This month has been a month of 'doing' rather than 'recording.' What I mean to say is that rather than writing on this blog, I've been taking care of business. Writing was put on the back burner so that I could accomplish, among other things, grading 250 English exams, filing my taxes, and renewing my teaching contract. Additionally, like a pedigreed dog on show, I've been jumping through hoops to complete my applications to French Masters programs, but alas, the hoops must be jumped, and the end of jumping and the beginning of waiting is near.
Today was a day of 'doing.' This afternoon I ventured to the 11th arrondissement, where the lovely cabinet I'm paying ungodly sums of money to translate two diplomas and four pages of transcripts, is located. I went on Monday to drop off my documents, but it turns out that American high school transcripts are wholly unstandardized, so I returned home with said documents to write out all the confusing abbreviations in order to facilitate Laurent, my translator's, life. Laurent is a thin, middle-aged Frenchman with crows feet around his eyes and a kind smile. He speaks English with an unmistakeable French accent, but his comprehension is impeccable, and he brandishes a magnifying glass to scan documents the way a cowboy in a John Wayne movie brandishes a pistol before a duel. He murmurs quietly to himself over these documents, and his air is tidy and unassuming.
Yesterday, Laurent emailed me to tell me that he'd be out of the office on my expected return date, and that I could simply drop the documents with the secretary at the front desk, which was my plan of action this afternoon. Cue my surprise when the secretary tells me that Laurent has JUST returned as she ushers me to his desk.
Dressed in jeans, sneakers, and a brown sweater over a blue button up, Laurent explained that he'd not planned on working this afternoon, as he's technically on vacation, but in a matter-of-fact rather than a complaining way.
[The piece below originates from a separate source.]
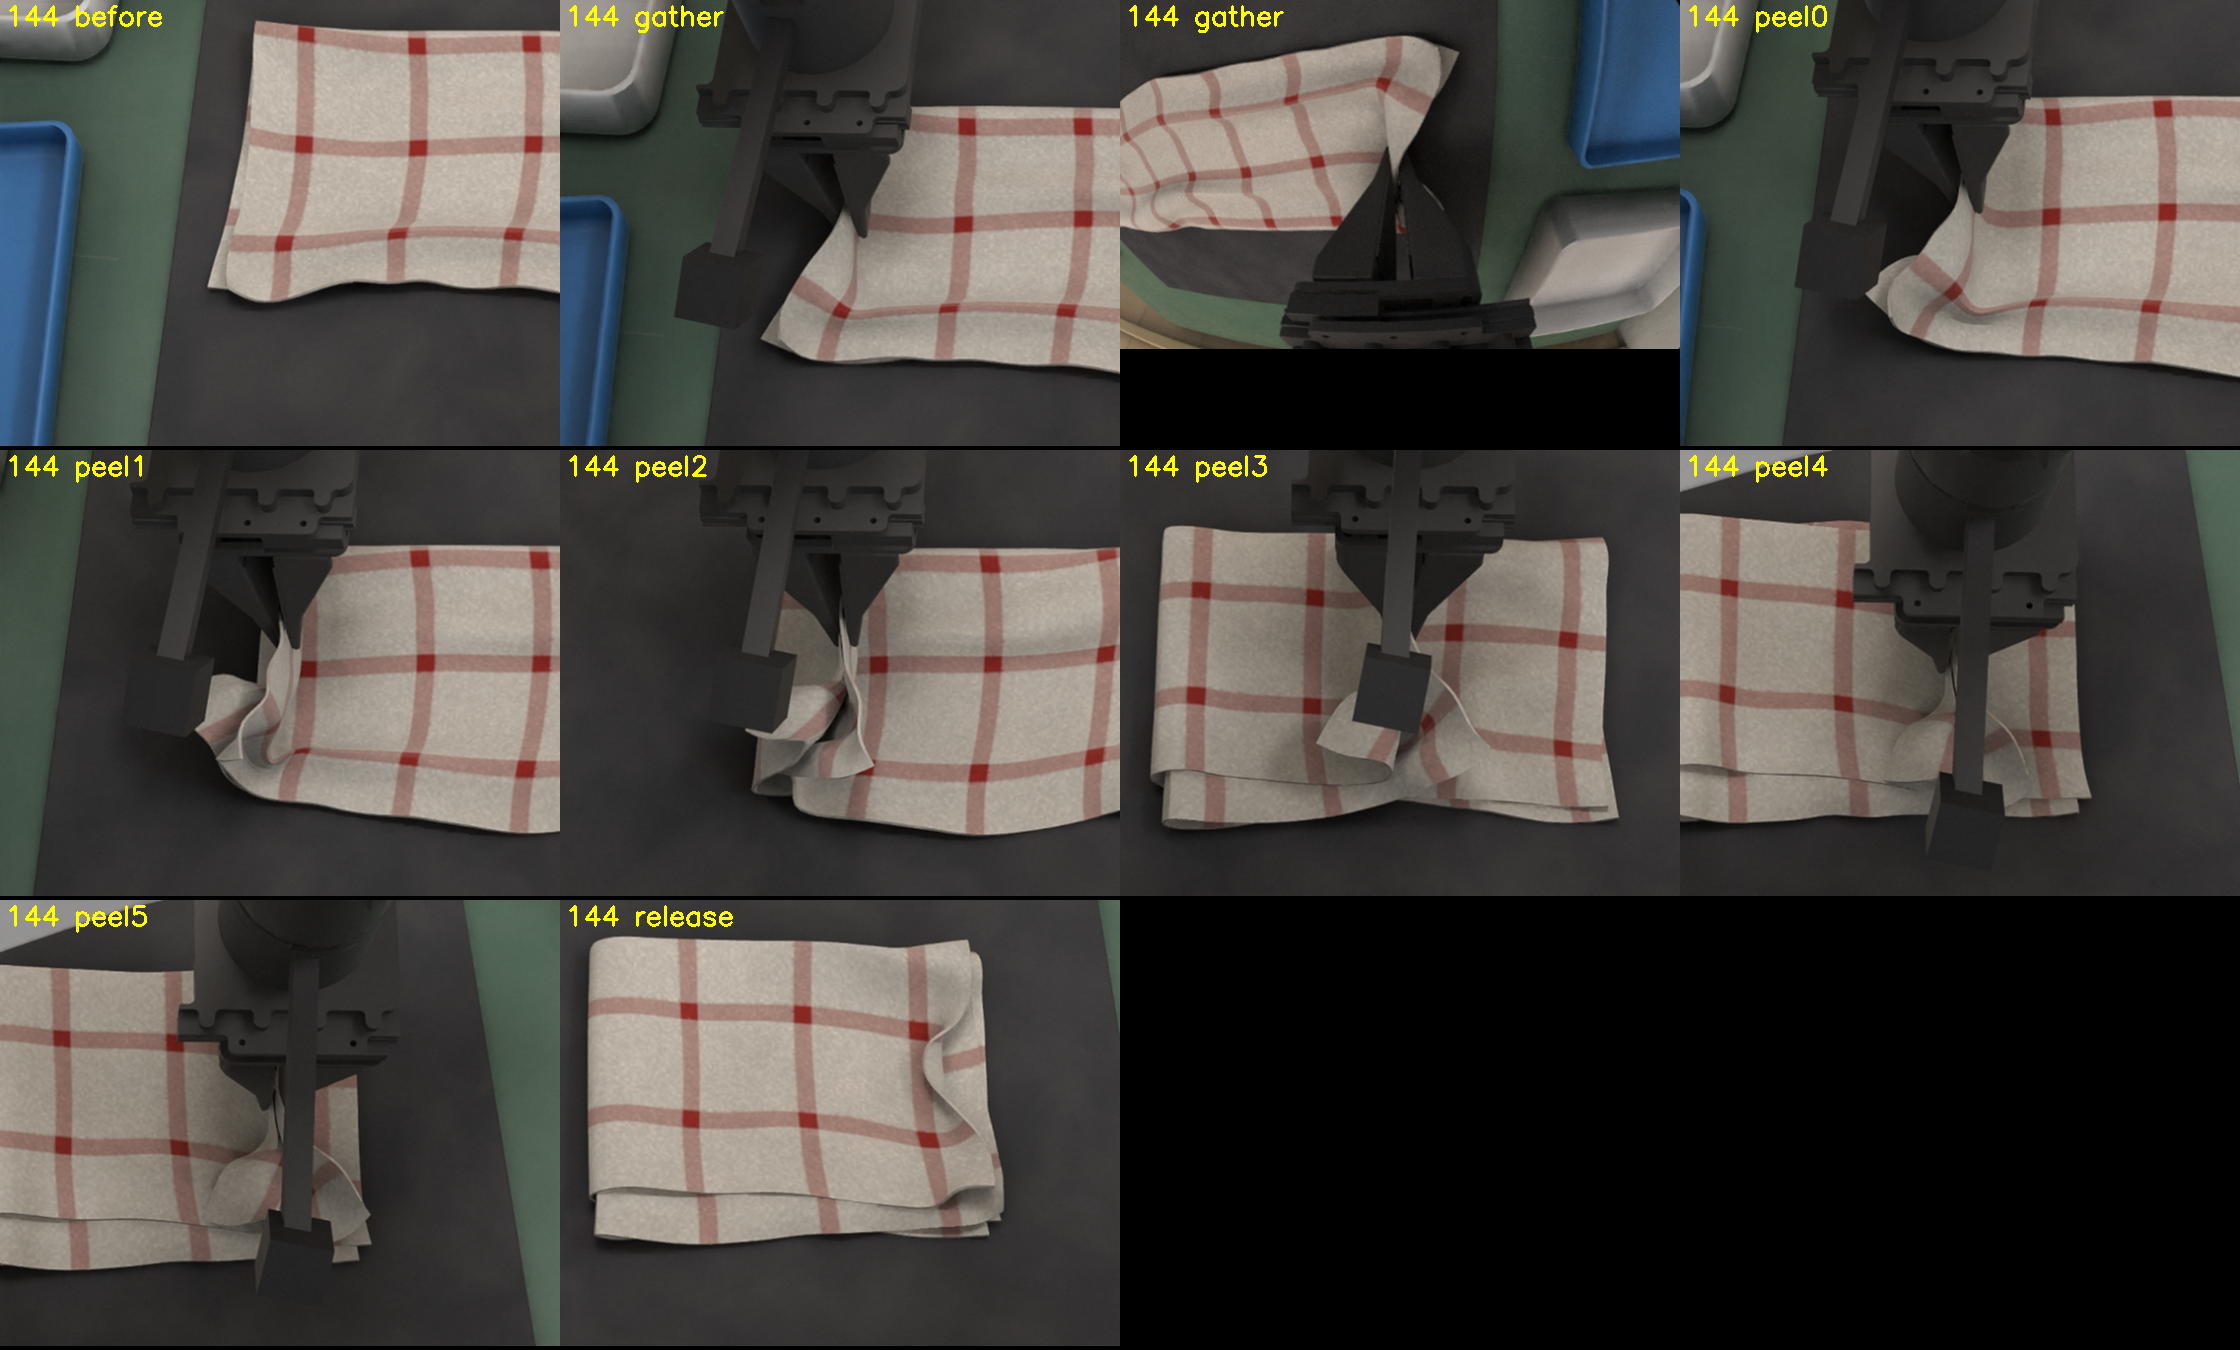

He invited me to sit down on a green chair beside his desk so he could scan my abbreviation-deciphering-work.
He whipped out his magnifying glass and we commenced with the university transcript, which, paradoxically, is easier to decipher than the high school transcript, simply because it's systematic. He scanned the columns top to bottom with a detached indifference, mechanically. I sat on the edge of my seat ready to explain anything to him.
I explained to him what the 'H' stood for--Honors.
I explained to him what PIB and IB and SL and HL stand for.
I explained to him what 'Cal Grant GPA' means, and what LEAD DEVELOP means.
But what I really wanted to explain to him is why my grades are impeccable, why they are wonderful, with the exception of my junior year. Looking at my junior year grades is painful. It's not painful because I'm ashamed in any way, I'm not. My junior year transcript is painful because front and center, those grades are an agonizing reminder that when I was sixteen, when I had just started my junior year, my dad died. And my grief shot me and my grades down like the sharp shooters in the John Wayne movies. The grades may not say "she lost her dad," but I know, and they are a permanent record, a never erasable indicator of how hard a year that was.
My grades are also a reminder that my dad is not here. I don't speak about him often, and I can go for months on end not thinking about how he's not here, not thinking about how much he's already missed, not wondering if he'd recognize me if he met me on the street now, if he'd know the Lindsay I've become now, if he'd like her. If he'd understand her. If he'd be proud of her.
I do not let his absence govern my life, nor fill my days with sadness, but every now and then, very rarely, there are reminders that call me back to the horrible night on a cold October when he left me forever. Staring at my transcripts was such a reminder. There I sat in a chair next to Laurent, explaining what IB and PIB and HL and SL meant, what H and N and T1 and IP meant, when all I really wanted to do was explain to him why suddenly those grades change so suddenly the third year. Why that mattered.
But some things don't translate, whether it be from English to French, or from paper to reality, from loss to healing. And no translator, no matter how talented, trained, or experienced, can ever translate that.
This post was absolutely beautiful, linds, probably your best yet. I know your dad is looking down upon you, so proud of all the things that his little girl has already accomplished. Thanks for sharing this.